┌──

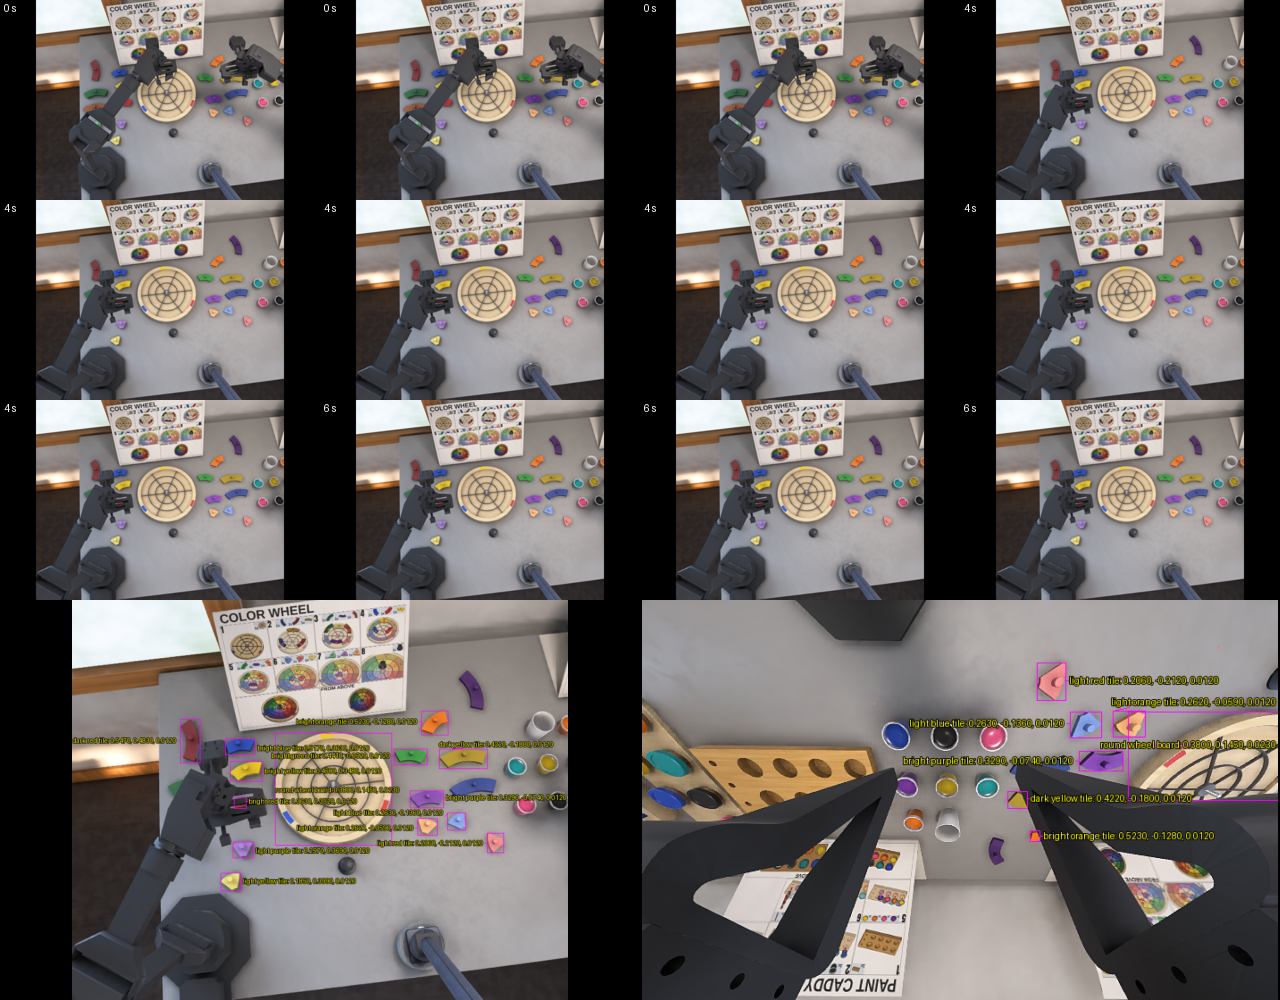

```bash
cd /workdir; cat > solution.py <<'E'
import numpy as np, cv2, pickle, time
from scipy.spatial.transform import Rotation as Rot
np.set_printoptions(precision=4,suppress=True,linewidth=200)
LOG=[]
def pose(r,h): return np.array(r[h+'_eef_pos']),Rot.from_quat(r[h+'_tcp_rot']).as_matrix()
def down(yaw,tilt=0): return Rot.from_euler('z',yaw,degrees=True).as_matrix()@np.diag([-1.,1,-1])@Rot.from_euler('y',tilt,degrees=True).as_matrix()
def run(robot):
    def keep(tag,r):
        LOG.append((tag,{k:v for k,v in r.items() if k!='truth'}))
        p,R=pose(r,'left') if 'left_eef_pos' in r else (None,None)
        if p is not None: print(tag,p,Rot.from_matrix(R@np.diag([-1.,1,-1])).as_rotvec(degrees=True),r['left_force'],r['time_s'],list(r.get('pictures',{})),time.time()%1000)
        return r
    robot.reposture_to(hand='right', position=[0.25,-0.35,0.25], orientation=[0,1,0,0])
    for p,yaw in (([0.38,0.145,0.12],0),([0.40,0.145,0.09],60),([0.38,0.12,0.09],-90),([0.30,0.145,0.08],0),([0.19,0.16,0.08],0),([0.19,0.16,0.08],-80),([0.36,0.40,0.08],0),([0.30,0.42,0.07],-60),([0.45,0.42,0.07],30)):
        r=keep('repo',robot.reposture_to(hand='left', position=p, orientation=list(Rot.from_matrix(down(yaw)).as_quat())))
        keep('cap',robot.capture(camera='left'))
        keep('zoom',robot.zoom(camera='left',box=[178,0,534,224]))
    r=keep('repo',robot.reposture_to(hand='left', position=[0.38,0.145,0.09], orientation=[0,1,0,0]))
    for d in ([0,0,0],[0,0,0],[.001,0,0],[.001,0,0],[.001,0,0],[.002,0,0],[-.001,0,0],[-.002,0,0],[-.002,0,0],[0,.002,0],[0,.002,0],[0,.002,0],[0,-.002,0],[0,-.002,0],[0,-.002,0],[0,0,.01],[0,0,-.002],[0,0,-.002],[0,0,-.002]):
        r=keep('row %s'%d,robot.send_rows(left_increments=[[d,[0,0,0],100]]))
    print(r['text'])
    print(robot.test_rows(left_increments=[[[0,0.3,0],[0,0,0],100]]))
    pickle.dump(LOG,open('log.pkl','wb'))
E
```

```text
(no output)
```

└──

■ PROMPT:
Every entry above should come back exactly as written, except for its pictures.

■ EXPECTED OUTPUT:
```bash
cd /workdir; cat > solution.py <<'E'
import numpy as np, cv2, pickle, time
from scipy.spatial.transform import Rotation as Rot
np.set_printoptions(precision=4,suppress=True,linewidth=200)
LOG=[]
def pose(r,h): return np.array(r[h+'_eef_pos']),Rot.from_quat(r[h+'_tcp_rot']).as_matrix()
def down(yaw,tilt=0): return Rot.from_euler('z',yaw,degrees=True).as_matrix()@np.diag([-1.,1,-1])@Rot.from_euler('y',tilt,degrees=True).as_matrix()
def run(robot):
    def keep(tag,r):
        LOG.append((tag,{k:v for k,v in r.items() if k!='truth'}))
        p,R=pose(r,'left') if 'left_eef_pos' in r else (None,None)
        if p is not None: print(tag,p,Rot.from_matrix(R@np.diag([-1.,1,-1])).as_rotvec(degrees=True),r['left_force'],r['time_s'],list(r.get('pictures',{})),time.time()%1000)
        return r
    robot.reposture_to(hand='right', position=[0.25,-0.35,0.25], orientation=[0,1,0,0])
    for p,yaw in (([0.38,0.145,0.12],0),([0.40,0.145,0.09],60),([0.38,0.12,0.09],-90),([0.30,0.145,0.08],0),([0.19,0.16,0.08],0),([0.19,0.16,0.08],-80),([0.36,0.40,0.08],0),([0.30,0.42,0.07],-60),([0.45,0.42,0.07],30)):
        r=keep('repo',robot.reposture_to(hand='left', position=p, orientation=list(Rot.from_matrix(down(yaw)).as_quat())))
        keep('cap',robot.capture(camera='left'))
        keep('zoom',robot.zoom(camera='left',box=[178,0,534,224]))
    r=keep('repo',robot.reposture_to(hand='left', position=[0.38,0.145,0.09], orientation=[0,1,0,0]))
    for d in ([0,0,0],[0,0,0],[.001,0,0],[.001,0,0],[.001,0,0],[.002,0,0],[-.001,0,0],[-.002,0,0],[-.002,0,0],[0,.002,0],[0,.002,0],[0,.002,0],[0,-.002,0],[0,-.002,0],[0,-.002,0],[0,0,.01],[0,0,-.002],[0,0,-.002],[0,0,-.002]):
        r=keep('row %s'%d,robot.send_rows(left_increments=[[d,[0,0,0],100]]))
    print(r['text'])
    print(robot.test_rows(left_increments=[[[0,0.3,0],[0,0,0],100]]))
    pickle.dump(LOG,open('log.pkl','wb'))
E
```

```text
(no output)
```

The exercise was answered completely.